Me working on a stained glass commission that ended up being a big help towards reaching my savings goals

3) Lease or mortgage:

What to do with all my stuff and living space? I knew having to break a lease would be an added financial cost I didn’t want to deal with. If I had a mortgage, paying that while not making an income would be more difficult. My housing search was put on an indefinite hold, goodbye Zillow, leaving me to rent until the rest of life aligned for a thru hike. In renting, I shortened my first lease so that it would end in March to coincide with the start of the PCT season. If the PCT didn’t happen that year, I could then keep renewing 12 month leases until it did. 

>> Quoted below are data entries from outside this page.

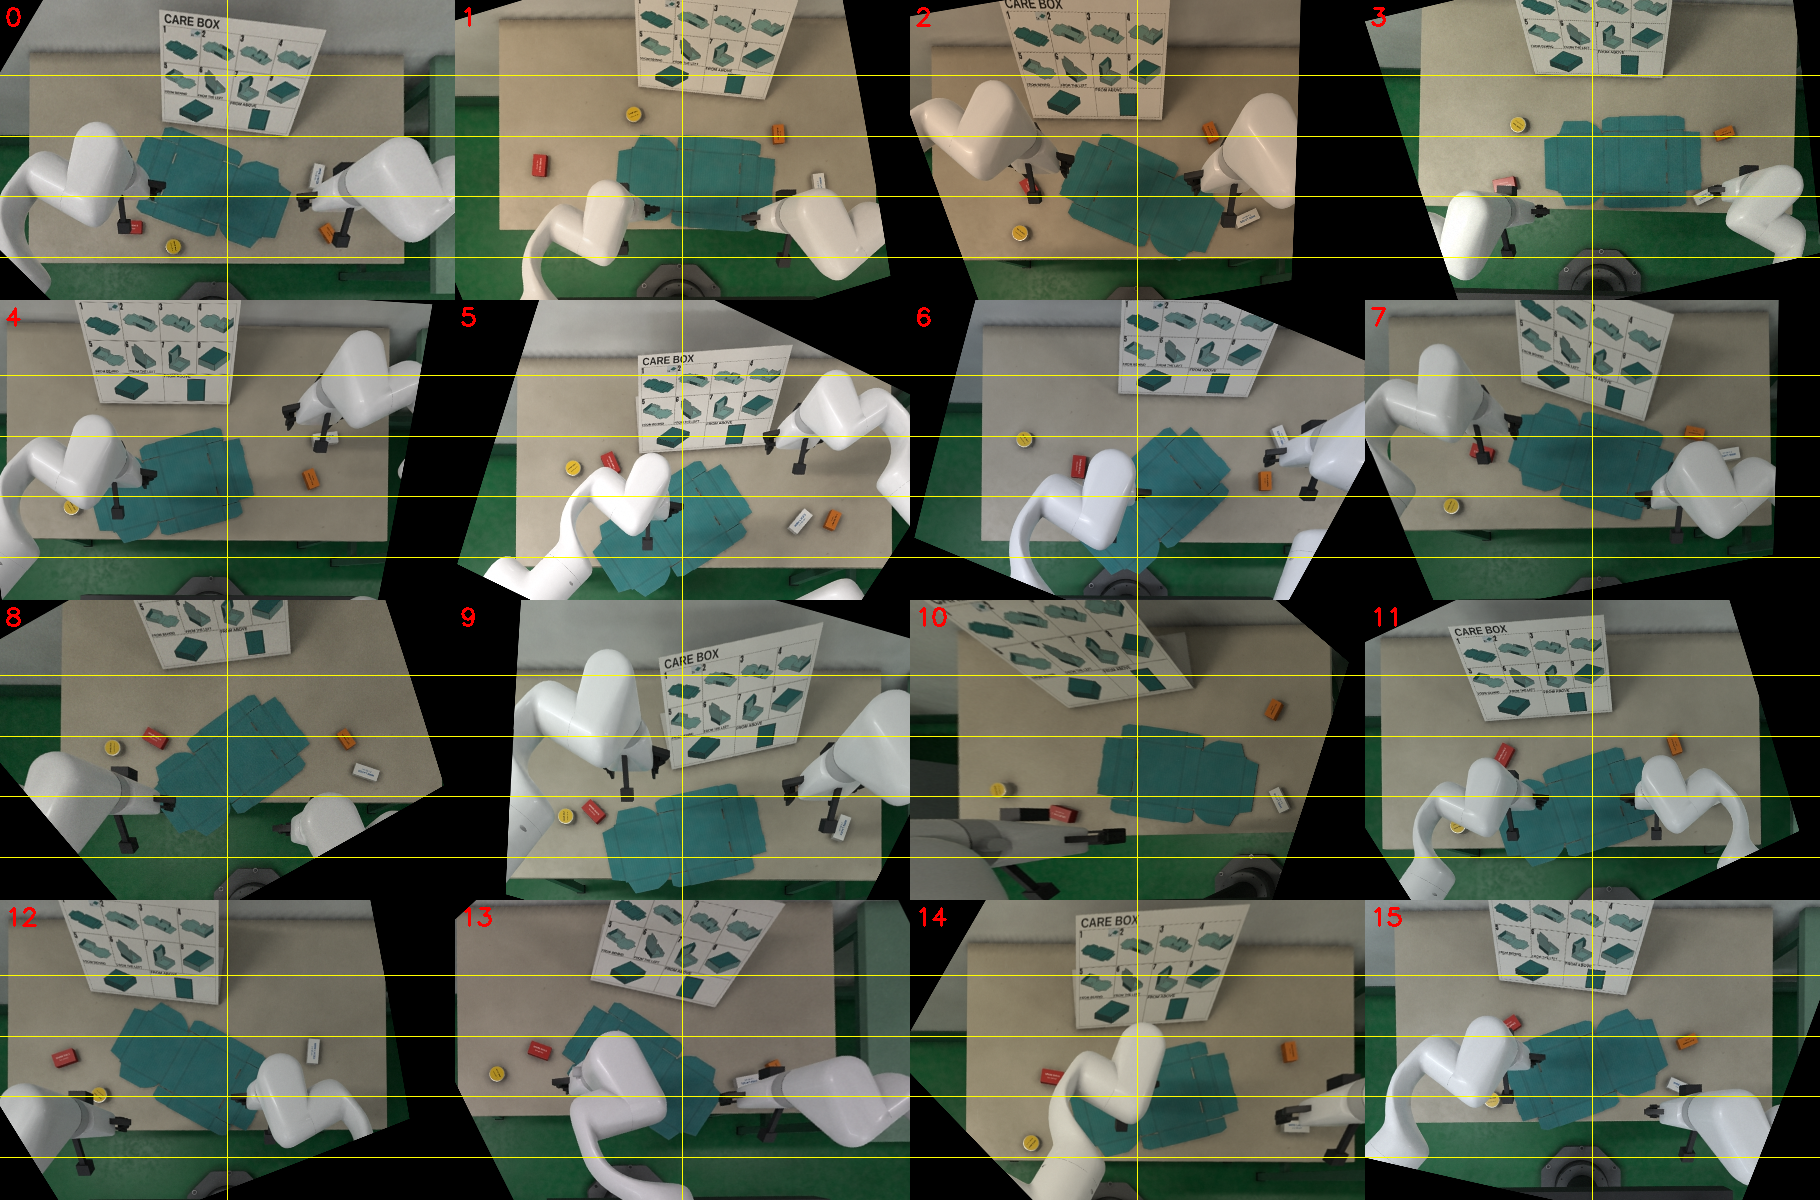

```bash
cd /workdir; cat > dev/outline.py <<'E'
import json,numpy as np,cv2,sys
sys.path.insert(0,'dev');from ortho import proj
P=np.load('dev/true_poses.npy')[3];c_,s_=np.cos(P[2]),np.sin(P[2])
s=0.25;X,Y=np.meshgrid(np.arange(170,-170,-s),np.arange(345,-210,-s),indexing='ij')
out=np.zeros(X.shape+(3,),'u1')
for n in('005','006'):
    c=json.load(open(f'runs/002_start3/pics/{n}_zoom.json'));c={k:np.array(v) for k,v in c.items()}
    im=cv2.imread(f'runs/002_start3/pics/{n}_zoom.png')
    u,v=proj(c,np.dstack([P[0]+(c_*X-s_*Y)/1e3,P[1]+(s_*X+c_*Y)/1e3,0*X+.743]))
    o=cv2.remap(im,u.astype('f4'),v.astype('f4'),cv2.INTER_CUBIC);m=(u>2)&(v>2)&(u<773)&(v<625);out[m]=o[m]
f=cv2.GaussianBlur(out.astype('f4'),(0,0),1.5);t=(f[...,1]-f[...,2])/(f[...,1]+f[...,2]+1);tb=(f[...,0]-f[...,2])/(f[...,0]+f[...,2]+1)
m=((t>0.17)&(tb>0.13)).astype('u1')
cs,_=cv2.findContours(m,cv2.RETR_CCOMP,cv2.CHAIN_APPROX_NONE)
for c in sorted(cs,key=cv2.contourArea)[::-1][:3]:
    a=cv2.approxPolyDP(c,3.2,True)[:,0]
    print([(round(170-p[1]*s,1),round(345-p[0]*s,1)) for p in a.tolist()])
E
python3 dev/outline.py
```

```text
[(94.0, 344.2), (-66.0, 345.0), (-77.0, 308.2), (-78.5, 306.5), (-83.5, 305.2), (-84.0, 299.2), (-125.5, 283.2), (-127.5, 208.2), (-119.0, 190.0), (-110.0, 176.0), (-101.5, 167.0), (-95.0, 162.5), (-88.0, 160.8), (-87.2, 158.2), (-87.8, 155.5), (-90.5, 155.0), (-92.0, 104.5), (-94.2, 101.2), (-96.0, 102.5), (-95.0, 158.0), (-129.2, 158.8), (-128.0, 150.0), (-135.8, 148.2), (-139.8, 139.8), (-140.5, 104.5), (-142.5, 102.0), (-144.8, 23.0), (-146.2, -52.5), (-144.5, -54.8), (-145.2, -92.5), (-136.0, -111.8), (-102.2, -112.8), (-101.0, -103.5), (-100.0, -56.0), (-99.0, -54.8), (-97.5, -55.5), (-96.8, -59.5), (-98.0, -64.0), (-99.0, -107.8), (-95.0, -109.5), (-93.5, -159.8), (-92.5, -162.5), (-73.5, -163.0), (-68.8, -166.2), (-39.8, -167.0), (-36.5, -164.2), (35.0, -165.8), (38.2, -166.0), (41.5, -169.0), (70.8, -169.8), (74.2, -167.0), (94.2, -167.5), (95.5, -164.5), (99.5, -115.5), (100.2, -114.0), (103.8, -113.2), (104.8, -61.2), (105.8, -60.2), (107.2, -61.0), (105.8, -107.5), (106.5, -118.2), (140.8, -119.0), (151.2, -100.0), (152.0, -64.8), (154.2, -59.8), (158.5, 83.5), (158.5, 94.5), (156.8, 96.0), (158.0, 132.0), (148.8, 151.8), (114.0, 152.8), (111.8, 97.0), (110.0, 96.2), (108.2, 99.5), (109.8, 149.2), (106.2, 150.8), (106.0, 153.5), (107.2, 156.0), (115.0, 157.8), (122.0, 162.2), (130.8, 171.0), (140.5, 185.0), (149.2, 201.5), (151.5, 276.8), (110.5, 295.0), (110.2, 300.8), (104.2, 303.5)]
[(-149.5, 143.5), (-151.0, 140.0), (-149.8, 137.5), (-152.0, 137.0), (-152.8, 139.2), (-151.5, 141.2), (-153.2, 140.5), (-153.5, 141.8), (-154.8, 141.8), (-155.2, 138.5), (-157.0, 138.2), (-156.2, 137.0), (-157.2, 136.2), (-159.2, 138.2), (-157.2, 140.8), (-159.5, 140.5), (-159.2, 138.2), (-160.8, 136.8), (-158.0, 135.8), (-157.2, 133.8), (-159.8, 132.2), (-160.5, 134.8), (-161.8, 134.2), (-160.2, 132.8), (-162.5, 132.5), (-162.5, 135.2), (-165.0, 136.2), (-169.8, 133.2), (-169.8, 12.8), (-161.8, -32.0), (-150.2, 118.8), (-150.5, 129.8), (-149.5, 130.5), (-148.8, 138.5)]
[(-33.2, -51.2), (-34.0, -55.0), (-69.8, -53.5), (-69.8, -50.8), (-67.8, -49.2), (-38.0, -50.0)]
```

I have worn glasses or contacts ever since second grade, but working towards hiking the PCT changed that. The additional logistics and weight of daily contacts aren’t ideal, but it was really the risk of eye infection that was a barrier for me. Imagine hiking for a few months, only to get an eye infection from putting in contacts with dirty hands and being forced off trail. I try to keep good hygiene on the trail, but there is no good way to keep your hands sanitary every single day. I saw my eyes as a barrier so I went and got LASIK surgery and am contact free. 

5) Responsibilities:

Being single, no kids, no pets, and with parents that are independent is a definite blessing when it comes to planning a thru hike. The barrier here was to keep a similar status quo. I refrained from getting a pet and made sure I dated with the mindset that I would need someone supportive of my dream to hike.

Not having a dog of my own never stopped me from loving my parents’ dogs while writing this post

6) Permit:

The PCT requires a permit. Yes my midwestern friends who find this surprising; hiking out west requires a permit to protect the environment from overuse. Talking about permits is borderline planning instead of removing barriers. However, I include is a a barrier because I never mentally committed until I had one. I had a bad lottery placement the first round in November, but then caught a stray open permit the day after Christmas. If I didn’t get a permit date I was comfortable with, I was going to wait until 2025 and try again. 

Making the plan:

Once I had all my barriers removed, making the plan to hike became easy. I no longer had any excuses left to put off my dream. My permit gave me a date and all that was left was to secure the time off with work, book a flight, plan my resupplies, and train. 


So, what is your someday dream? Your why? Your barriers? Your plan? Are you going to let your someday dream stay a someday dream or are you going to change that?